プラスチックも角度によっては虹色に見えないかなと綾乃はカゴを動かすが、中に入っている木の枝がカランと音をたてるだけで、
特に光ることはない。
綾乃は、屈伸して体を伸ばすように立ち上がり、再び探索に歩き始めた。
少し歩くと、敷地の狭い幼稚園内のこと、他に探索している生徒にもすぐ出くわす。
純白のメイド服に泥が跳ねないようにうまくホウキでガードしながら、セシル・フォークナー(せしる・ふぉーくなー)も綾乃と同様屈みこんでいた。
なにを見ているのかと思えば、幼稚園内で所有している菜園で見事に実っているキュウリを凝視している。
「あなた、なにを見ているの?」
「あっ、綾乃様。かたつむりは食べたものによって色が変わると聞きましたので、私たちと同じものを食べているかたつむりなら、
不思議な色かもしれないと思って、こうやって食べ物にかたつむりがついていないか見ていたのですわ」
菜園には、確かにキュウリの他にトマト・ナスなど、様々な色の野菜が栽培されている。
「でも、一度に食べるならいざ知らず、時間をかけて色々な野菜を食べていたら・・・・・・色がまだら模様になるより先に混ざって
灰色になってしまう気がするけれど」
「えぇ!? そ、それは予想外ですわ・・・・・・」
「そんなっ、灰色になる可能性もあるか分からないし、だだ、大丈夫ですよ! 本当に!」
しゅんと肩を落とすセシルに、綾乃は責任を感じて励ましの言葉をかける。
―ピリリリリッ
空気を読んだように、セシルの懐に入っていた携帯電話から着信音が鳴った。
もっとメロディアスな音楽が流れるかと思いきや、きちんと学園規則に従って、授業の邪魔にならない無機質な音に設定しているらしい。

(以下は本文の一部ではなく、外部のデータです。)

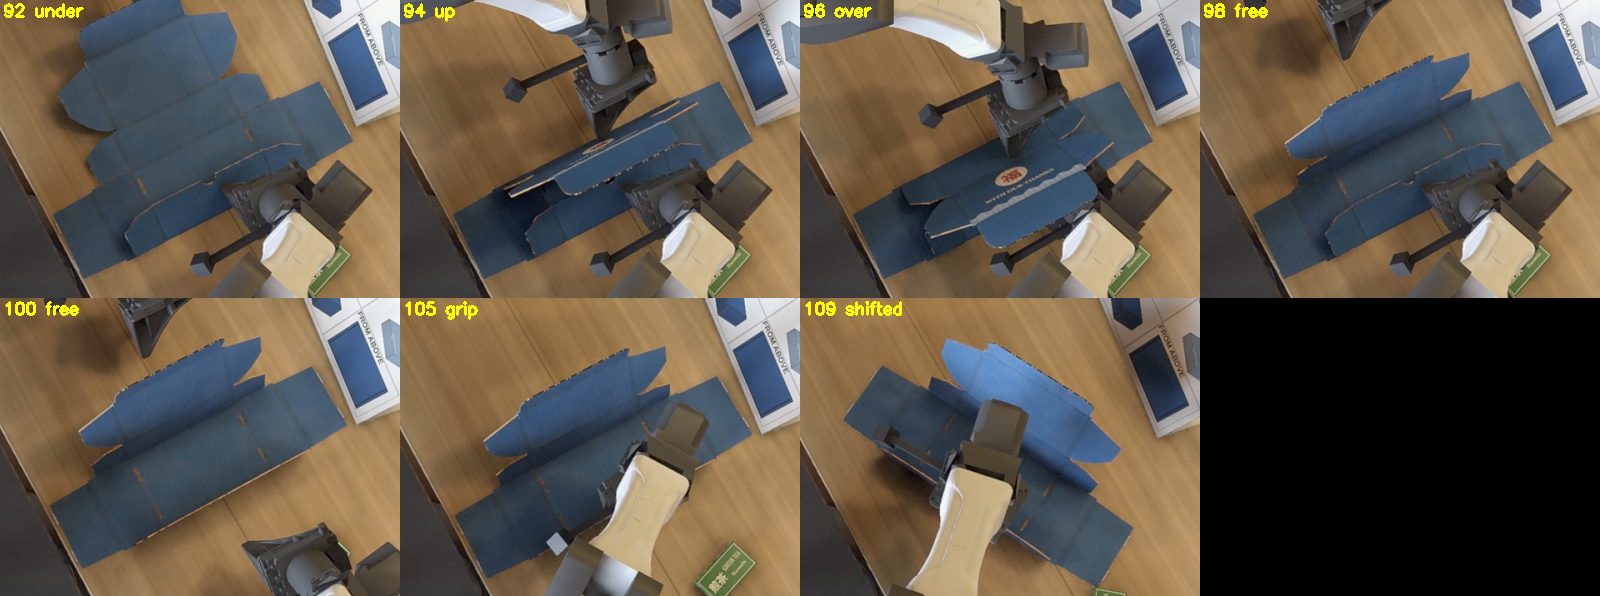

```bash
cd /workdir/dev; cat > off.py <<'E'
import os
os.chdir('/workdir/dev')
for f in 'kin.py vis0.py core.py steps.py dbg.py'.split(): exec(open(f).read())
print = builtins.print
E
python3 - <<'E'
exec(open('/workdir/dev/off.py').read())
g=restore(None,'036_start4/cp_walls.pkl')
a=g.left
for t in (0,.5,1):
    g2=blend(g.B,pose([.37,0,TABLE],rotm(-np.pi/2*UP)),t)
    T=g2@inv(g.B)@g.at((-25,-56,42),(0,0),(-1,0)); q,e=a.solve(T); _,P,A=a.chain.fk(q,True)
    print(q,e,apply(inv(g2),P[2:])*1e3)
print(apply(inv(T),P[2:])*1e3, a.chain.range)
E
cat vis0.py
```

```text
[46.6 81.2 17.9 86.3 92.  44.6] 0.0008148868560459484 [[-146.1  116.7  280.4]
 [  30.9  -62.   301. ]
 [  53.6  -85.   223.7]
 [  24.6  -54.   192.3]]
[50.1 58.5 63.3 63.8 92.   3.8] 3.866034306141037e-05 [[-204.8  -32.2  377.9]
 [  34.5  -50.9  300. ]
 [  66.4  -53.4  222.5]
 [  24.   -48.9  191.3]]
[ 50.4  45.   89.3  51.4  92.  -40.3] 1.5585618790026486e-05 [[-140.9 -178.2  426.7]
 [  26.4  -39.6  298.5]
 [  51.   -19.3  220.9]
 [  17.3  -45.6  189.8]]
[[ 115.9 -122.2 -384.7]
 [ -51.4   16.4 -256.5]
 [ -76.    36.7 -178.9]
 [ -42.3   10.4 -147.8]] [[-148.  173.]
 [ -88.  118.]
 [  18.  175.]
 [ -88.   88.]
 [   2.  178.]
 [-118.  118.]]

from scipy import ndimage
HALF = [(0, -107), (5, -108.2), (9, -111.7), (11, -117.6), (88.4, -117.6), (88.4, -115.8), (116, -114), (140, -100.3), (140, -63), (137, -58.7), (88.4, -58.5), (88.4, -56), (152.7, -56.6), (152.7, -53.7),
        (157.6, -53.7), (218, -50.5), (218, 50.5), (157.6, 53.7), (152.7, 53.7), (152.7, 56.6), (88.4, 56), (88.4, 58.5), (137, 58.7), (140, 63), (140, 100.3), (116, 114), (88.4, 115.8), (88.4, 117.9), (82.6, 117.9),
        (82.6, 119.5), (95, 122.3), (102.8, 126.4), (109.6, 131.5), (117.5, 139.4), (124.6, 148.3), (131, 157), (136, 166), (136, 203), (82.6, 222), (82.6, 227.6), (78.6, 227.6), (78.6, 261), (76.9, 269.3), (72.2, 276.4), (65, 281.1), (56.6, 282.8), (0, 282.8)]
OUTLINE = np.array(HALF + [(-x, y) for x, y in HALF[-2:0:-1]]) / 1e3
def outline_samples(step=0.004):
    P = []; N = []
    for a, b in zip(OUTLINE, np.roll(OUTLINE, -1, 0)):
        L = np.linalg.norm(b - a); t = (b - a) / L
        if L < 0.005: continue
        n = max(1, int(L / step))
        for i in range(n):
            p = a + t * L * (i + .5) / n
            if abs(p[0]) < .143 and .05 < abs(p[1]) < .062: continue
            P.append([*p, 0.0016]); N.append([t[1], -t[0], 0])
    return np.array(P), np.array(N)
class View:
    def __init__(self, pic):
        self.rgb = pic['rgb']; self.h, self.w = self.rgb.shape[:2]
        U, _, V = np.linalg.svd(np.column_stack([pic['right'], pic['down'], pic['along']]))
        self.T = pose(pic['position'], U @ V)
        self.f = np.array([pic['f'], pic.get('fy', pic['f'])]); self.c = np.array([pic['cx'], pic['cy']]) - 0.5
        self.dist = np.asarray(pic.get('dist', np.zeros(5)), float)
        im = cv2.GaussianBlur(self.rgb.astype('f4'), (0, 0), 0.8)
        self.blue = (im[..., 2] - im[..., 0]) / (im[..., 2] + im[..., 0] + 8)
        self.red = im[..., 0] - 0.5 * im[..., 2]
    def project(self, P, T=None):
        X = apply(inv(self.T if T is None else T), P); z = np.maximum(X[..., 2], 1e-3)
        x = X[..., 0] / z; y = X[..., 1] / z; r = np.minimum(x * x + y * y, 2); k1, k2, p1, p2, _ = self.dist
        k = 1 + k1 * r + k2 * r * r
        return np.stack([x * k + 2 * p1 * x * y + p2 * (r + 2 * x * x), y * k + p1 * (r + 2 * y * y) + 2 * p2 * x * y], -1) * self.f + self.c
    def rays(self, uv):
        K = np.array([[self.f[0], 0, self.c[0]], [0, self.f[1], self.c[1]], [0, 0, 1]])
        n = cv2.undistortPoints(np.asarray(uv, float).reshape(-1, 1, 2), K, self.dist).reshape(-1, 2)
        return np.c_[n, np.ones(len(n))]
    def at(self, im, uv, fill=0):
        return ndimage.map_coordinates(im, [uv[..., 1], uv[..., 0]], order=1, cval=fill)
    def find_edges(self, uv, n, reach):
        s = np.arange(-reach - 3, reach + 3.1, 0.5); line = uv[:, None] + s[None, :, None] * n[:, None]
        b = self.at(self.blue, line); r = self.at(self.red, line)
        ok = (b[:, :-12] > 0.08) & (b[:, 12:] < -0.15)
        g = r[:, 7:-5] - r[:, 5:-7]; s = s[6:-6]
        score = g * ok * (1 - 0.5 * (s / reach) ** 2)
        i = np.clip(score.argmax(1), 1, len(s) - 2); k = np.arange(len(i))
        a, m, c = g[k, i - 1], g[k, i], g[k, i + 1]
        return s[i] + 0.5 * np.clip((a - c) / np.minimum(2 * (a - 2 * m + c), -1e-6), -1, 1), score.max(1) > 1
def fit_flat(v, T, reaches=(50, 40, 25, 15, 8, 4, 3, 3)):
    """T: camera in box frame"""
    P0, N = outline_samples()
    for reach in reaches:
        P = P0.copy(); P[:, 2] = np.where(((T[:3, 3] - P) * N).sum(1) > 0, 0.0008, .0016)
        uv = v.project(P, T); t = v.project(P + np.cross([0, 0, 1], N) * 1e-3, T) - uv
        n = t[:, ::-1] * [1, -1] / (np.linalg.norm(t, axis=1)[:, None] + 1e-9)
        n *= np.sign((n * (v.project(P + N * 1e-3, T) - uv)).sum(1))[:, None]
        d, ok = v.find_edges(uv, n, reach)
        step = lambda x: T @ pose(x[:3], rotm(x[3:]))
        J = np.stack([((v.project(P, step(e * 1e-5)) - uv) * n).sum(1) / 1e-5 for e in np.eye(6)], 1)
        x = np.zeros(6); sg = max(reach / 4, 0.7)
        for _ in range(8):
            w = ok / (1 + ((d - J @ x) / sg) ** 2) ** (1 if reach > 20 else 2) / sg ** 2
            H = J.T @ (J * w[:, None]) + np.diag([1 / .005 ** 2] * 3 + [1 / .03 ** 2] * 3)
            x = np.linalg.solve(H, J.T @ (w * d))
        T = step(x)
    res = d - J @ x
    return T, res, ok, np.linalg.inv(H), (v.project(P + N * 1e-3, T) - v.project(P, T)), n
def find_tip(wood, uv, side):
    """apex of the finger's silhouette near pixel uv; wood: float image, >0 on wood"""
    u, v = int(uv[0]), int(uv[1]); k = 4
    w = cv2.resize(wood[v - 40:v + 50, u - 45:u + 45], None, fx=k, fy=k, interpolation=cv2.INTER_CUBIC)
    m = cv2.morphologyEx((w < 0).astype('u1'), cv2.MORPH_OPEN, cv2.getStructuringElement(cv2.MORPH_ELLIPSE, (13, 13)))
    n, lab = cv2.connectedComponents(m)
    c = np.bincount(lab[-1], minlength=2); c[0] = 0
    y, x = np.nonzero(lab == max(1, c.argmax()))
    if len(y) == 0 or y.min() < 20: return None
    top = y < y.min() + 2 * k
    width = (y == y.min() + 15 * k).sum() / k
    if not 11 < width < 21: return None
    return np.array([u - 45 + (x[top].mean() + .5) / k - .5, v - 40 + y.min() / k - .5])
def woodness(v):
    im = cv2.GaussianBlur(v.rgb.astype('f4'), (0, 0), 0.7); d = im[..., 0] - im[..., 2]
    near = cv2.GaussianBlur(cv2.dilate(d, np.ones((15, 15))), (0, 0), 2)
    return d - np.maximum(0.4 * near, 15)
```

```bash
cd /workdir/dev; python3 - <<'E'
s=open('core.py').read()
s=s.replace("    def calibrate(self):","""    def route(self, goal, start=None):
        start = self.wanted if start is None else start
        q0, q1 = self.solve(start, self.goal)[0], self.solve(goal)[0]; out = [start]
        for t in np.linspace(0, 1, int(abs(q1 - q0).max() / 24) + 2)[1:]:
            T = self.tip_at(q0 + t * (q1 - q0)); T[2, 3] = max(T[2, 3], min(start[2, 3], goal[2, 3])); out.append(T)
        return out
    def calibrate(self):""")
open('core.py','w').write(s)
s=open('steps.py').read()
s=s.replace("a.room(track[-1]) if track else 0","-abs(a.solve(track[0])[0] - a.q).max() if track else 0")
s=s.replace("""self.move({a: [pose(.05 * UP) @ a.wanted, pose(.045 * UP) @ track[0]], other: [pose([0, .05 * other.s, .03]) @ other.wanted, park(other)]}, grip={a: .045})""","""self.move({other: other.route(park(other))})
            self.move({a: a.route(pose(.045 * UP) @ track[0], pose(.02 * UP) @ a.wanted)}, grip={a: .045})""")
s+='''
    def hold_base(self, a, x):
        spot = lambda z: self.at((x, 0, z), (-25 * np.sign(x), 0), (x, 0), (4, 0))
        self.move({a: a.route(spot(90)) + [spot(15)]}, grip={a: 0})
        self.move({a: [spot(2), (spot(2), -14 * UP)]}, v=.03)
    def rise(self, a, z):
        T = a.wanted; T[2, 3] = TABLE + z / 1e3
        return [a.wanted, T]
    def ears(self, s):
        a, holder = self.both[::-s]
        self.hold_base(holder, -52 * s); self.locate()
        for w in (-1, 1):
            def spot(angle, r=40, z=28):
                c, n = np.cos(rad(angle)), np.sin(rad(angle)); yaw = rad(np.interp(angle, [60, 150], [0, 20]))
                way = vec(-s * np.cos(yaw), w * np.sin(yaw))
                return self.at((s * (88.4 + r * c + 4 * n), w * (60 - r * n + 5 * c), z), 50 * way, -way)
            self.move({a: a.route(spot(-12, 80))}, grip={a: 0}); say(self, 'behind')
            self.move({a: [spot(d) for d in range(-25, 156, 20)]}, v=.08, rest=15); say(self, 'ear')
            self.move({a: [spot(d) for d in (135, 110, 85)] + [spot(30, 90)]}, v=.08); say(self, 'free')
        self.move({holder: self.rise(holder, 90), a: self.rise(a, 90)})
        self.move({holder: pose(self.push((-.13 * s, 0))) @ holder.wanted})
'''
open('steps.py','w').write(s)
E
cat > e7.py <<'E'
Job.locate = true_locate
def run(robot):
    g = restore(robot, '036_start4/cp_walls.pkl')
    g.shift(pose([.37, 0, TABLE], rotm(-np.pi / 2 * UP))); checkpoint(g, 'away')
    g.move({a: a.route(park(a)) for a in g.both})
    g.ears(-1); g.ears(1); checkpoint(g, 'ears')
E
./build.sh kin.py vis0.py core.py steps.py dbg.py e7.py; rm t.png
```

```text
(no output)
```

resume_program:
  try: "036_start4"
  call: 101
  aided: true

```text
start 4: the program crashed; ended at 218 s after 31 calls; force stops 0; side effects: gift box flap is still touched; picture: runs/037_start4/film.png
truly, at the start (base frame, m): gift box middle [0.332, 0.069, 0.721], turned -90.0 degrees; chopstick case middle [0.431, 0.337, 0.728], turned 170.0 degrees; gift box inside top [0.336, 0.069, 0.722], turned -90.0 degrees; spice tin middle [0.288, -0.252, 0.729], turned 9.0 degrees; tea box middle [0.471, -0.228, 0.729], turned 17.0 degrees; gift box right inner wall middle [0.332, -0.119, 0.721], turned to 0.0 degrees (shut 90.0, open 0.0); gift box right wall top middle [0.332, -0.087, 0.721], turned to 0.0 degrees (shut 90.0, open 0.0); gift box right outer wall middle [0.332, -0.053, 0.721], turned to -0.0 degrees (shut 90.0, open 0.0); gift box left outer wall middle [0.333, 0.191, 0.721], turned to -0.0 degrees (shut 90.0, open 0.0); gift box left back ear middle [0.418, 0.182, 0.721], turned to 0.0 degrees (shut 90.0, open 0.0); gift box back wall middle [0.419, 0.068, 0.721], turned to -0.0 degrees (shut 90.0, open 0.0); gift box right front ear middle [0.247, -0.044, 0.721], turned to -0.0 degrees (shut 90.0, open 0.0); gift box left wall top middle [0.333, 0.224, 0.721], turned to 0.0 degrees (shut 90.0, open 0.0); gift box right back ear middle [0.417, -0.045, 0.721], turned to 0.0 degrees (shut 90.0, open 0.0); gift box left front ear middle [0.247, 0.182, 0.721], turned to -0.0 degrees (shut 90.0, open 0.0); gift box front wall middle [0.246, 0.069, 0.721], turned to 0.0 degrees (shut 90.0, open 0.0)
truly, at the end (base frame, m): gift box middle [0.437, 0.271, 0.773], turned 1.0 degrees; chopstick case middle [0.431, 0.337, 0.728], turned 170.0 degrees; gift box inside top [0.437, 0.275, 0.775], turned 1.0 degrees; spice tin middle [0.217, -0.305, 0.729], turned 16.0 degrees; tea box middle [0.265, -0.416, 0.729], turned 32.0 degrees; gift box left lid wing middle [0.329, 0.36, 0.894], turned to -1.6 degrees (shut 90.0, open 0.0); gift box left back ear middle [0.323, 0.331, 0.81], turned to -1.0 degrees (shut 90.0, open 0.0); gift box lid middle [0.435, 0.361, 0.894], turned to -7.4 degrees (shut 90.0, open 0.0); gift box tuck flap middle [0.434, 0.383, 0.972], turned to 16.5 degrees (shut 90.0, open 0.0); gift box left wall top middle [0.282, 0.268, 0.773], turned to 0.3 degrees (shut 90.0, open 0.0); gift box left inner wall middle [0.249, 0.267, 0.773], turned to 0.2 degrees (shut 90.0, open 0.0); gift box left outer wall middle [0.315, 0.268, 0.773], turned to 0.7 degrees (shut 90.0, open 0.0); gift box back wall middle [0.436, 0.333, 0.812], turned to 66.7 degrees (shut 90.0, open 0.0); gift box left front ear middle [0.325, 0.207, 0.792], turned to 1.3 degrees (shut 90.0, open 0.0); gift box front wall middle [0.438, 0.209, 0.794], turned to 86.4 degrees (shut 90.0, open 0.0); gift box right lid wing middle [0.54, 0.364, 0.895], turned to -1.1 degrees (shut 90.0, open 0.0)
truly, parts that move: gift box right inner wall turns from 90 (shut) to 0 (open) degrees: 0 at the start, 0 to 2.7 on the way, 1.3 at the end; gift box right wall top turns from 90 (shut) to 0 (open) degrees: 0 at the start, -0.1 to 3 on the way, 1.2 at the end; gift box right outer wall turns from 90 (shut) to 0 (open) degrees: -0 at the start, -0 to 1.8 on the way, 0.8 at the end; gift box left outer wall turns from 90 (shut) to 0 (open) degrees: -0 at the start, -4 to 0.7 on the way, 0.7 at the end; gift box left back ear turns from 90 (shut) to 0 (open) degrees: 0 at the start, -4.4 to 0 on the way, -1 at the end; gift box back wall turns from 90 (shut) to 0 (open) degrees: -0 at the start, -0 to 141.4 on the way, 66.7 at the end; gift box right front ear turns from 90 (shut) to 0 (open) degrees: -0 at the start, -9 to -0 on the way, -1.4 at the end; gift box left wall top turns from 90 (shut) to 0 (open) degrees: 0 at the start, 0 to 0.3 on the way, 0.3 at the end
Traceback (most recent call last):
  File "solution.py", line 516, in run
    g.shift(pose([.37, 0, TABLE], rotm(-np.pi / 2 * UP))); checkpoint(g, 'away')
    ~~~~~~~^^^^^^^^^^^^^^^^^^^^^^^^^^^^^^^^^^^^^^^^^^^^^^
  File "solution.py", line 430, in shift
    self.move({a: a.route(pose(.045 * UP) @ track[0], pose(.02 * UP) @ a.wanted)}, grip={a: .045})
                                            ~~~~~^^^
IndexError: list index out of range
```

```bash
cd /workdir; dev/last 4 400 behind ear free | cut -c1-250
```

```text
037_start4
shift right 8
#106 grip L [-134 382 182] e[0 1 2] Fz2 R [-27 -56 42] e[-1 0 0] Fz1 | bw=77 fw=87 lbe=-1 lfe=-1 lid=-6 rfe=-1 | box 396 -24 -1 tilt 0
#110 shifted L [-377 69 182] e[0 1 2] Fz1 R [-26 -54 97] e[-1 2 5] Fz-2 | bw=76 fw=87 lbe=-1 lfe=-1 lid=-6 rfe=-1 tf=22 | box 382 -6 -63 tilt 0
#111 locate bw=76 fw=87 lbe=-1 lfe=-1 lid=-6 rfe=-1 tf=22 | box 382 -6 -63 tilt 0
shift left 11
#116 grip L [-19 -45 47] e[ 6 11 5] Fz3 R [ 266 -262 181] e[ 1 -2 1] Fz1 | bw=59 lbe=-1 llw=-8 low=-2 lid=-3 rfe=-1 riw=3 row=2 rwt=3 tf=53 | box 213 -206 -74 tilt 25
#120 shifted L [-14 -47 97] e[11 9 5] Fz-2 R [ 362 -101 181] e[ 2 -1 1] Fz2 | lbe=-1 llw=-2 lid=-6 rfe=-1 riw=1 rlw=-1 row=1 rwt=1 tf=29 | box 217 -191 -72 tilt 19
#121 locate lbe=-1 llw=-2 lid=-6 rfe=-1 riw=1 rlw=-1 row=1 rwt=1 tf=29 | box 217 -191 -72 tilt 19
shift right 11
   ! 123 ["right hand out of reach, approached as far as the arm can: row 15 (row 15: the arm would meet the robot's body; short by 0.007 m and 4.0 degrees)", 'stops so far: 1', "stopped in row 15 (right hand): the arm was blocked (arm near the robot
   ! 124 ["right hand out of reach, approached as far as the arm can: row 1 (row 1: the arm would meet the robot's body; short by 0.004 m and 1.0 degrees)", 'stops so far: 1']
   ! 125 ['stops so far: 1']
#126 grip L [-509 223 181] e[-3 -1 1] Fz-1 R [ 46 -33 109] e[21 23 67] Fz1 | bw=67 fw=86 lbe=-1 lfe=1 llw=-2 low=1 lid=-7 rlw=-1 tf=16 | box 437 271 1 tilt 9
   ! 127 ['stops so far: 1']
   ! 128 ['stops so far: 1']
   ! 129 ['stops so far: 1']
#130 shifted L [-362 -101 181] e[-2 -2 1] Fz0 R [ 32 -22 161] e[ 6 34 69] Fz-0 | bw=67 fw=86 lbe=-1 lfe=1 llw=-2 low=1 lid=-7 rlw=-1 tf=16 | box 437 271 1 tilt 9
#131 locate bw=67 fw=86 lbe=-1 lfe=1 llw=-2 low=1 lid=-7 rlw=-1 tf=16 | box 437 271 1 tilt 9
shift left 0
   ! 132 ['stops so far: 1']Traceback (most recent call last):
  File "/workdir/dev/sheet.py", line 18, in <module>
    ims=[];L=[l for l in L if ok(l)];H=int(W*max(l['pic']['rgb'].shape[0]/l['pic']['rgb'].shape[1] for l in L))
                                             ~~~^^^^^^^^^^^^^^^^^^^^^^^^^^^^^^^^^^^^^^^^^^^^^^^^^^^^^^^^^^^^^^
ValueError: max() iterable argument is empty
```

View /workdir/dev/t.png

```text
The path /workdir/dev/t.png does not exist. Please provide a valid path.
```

着信に出ると、なんと相手は、蒼空学園で虹色のかたつむりを調べているはずの弁天屋 菊だった。
うしろからは同じく、文献を一緒にひも解いているはずの赤嶺 霜月とアイリス・零式の声も聞こえる。
「お疲れ様です、菊さま。あの、どのようなご用件でしょうか?」
<学園の電話からごめんよ。虹色のかたつむりについて、無視できない情報が入ったから伝える>
緊急の通達だったが、虹色のかたつむり探索組との連絡方法が個人の携帯電話への通話でしか叶わなかったため、
このような会話に至ったのだという。
菊の言葉を聞いた綾乃とセシルの表情が、どんどん驚愕に染まって行く。
<虹色のかたつむりをさつきが見た背景には、精霊――しかも子供の――が関わっているかもしれないんだよ>
――他の連中に、このことを伝えてくれ。
菊に頼まれ、セシルは携帯を握ったまま、猛然と体制を変えて走りだした。
そのあとにワンテンポ遅れて走りだ綾乃は、何が何だかわからぬまま、久しぶりの猛ダッシュに息を切らせるのだった。